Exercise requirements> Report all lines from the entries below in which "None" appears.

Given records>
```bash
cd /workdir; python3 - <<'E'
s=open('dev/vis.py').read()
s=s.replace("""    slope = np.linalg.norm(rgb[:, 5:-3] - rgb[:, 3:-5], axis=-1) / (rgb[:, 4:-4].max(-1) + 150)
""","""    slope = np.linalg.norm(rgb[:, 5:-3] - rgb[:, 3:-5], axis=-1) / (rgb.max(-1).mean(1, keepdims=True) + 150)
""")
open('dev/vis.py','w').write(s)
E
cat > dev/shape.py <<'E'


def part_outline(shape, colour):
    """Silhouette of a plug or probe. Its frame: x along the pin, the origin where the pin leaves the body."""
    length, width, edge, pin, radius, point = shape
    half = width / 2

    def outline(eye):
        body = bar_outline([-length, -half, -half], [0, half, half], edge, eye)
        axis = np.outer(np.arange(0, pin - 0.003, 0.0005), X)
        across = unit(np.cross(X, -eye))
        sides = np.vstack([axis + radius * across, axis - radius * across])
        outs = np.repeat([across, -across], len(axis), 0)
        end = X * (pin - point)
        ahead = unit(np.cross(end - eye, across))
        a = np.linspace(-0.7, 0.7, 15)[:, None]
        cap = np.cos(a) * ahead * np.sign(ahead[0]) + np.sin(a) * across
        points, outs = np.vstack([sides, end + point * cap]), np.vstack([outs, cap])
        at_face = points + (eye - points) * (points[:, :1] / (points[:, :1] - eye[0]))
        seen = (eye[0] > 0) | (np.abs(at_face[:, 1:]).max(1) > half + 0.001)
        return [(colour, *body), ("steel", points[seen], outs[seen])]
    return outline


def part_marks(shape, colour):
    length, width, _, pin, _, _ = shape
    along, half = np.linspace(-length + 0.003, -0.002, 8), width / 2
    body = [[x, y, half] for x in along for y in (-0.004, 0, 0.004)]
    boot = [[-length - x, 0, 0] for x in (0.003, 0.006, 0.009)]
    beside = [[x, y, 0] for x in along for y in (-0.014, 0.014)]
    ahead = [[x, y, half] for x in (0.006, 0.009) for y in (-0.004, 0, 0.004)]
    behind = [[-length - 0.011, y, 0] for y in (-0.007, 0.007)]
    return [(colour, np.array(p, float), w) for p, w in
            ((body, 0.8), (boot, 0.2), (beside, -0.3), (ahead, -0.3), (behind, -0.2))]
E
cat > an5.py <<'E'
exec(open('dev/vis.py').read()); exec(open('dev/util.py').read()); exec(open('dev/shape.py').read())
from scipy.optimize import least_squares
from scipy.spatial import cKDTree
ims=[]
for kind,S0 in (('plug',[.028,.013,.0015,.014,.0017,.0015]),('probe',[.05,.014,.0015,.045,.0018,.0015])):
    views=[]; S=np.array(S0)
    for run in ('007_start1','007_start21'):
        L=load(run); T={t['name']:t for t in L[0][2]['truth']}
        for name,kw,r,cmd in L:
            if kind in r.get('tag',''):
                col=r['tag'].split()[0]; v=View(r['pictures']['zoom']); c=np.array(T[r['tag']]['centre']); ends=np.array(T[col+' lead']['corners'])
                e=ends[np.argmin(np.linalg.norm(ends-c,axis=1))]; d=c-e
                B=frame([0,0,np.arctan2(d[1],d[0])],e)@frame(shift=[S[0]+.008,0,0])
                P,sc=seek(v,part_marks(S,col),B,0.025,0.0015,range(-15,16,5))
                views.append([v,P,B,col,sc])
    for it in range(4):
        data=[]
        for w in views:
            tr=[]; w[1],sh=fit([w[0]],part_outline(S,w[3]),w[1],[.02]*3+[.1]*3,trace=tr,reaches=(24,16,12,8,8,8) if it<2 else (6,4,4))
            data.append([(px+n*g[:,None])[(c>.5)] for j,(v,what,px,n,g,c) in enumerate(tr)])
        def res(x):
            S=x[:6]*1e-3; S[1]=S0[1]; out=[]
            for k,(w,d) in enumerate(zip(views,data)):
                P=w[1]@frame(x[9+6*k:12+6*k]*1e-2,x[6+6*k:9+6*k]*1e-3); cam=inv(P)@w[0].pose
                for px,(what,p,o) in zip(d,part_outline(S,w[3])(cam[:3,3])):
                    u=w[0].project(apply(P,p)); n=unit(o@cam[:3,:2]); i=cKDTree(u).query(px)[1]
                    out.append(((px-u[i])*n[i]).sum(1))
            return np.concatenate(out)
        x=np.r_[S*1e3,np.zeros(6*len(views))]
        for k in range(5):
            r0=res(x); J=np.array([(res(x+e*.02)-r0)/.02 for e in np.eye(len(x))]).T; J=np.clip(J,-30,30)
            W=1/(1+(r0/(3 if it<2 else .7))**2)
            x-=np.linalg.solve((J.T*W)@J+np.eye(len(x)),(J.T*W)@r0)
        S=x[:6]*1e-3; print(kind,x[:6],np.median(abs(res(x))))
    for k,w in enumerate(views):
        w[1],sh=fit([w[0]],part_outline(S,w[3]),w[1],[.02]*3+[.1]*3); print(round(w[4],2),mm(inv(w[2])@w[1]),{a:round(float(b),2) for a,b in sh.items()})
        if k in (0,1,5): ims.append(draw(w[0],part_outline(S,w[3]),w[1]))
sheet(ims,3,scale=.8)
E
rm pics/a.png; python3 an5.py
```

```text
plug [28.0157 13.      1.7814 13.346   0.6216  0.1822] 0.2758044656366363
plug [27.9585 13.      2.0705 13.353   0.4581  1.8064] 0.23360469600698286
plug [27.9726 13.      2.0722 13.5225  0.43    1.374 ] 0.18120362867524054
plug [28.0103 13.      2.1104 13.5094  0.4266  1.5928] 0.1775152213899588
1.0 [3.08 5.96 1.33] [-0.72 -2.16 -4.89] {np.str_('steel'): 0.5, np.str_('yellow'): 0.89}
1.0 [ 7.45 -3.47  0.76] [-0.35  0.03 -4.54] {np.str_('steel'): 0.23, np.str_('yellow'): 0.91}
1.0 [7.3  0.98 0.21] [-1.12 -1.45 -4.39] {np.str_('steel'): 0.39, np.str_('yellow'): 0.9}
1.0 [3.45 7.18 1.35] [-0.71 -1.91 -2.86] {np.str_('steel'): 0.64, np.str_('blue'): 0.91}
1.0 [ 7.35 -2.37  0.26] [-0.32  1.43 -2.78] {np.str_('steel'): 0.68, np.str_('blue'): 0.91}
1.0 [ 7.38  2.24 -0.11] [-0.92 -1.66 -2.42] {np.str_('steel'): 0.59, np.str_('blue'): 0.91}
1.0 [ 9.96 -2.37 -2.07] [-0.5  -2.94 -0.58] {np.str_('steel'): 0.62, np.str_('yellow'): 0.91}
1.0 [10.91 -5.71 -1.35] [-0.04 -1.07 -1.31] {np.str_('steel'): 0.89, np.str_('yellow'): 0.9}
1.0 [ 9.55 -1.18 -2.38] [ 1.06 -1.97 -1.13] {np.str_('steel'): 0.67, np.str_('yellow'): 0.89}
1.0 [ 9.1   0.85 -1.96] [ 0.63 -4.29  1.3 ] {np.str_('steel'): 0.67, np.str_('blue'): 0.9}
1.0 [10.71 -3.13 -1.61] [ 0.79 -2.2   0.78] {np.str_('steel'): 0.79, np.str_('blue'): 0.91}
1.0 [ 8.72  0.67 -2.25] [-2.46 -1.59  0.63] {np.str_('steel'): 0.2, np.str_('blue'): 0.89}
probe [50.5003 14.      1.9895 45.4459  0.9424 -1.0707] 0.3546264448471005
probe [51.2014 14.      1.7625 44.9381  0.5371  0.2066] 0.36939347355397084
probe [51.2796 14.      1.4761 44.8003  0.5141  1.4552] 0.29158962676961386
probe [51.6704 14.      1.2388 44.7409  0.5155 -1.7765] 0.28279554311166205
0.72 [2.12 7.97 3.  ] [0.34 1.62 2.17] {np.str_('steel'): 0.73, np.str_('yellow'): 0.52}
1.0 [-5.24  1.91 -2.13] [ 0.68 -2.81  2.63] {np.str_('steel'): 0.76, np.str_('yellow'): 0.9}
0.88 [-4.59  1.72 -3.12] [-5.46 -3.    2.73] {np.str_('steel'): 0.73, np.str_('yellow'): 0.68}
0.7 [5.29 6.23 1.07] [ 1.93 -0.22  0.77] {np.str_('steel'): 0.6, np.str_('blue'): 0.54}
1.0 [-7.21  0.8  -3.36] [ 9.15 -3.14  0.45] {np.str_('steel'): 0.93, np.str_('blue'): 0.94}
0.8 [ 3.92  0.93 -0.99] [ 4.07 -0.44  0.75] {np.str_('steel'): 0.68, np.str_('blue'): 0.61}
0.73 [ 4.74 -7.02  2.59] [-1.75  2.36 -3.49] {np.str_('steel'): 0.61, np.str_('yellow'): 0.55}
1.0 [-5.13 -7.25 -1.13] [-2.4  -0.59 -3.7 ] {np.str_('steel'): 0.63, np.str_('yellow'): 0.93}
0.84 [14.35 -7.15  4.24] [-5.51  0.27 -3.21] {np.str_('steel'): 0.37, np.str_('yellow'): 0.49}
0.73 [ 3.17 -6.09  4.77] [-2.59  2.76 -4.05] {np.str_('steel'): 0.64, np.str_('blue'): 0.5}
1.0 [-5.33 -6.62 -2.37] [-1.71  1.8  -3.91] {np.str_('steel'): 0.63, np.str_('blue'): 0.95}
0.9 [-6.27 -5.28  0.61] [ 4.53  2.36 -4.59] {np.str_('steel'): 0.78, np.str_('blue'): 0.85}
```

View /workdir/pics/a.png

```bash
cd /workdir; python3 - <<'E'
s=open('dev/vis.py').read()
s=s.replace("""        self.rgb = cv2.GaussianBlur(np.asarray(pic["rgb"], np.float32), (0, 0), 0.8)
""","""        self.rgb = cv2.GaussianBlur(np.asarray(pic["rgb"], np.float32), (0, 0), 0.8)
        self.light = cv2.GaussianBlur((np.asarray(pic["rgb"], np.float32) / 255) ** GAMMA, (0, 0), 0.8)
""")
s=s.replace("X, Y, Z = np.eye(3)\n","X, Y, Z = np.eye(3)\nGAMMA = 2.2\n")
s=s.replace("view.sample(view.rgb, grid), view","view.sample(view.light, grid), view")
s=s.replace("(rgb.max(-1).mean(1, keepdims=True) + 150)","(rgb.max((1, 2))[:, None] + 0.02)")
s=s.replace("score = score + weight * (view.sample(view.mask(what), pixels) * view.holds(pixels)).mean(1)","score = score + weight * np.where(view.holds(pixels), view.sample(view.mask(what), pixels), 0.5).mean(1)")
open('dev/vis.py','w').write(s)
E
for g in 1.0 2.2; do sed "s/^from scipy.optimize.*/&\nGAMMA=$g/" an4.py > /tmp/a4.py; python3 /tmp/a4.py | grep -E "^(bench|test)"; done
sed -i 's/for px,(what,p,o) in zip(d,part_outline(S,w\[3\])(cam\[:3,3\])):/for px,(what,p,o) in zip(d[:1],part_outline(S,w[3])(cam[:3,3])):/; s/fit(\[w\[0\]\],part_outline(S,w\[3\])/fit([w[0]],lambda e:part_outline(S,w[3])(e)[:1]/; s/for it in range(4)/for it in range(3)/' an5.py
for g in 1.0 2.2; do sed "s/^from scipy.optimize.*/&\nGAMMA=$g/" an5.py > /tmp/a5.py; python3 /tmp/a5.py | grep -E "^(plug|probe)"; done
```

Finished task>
        a = np.linspace(-0.7, 0.7, 15)[:, None]
            data.append([(px+n*g[:,None])[(c>.5)] for j,(v,what,px,n,g,c) in enumerate(tr)])
s=s.replace("(rgb.max(-1).mean(1, keepdims=True) + 150)","(rgb.max((1, 2))[:, None] + 0.02)")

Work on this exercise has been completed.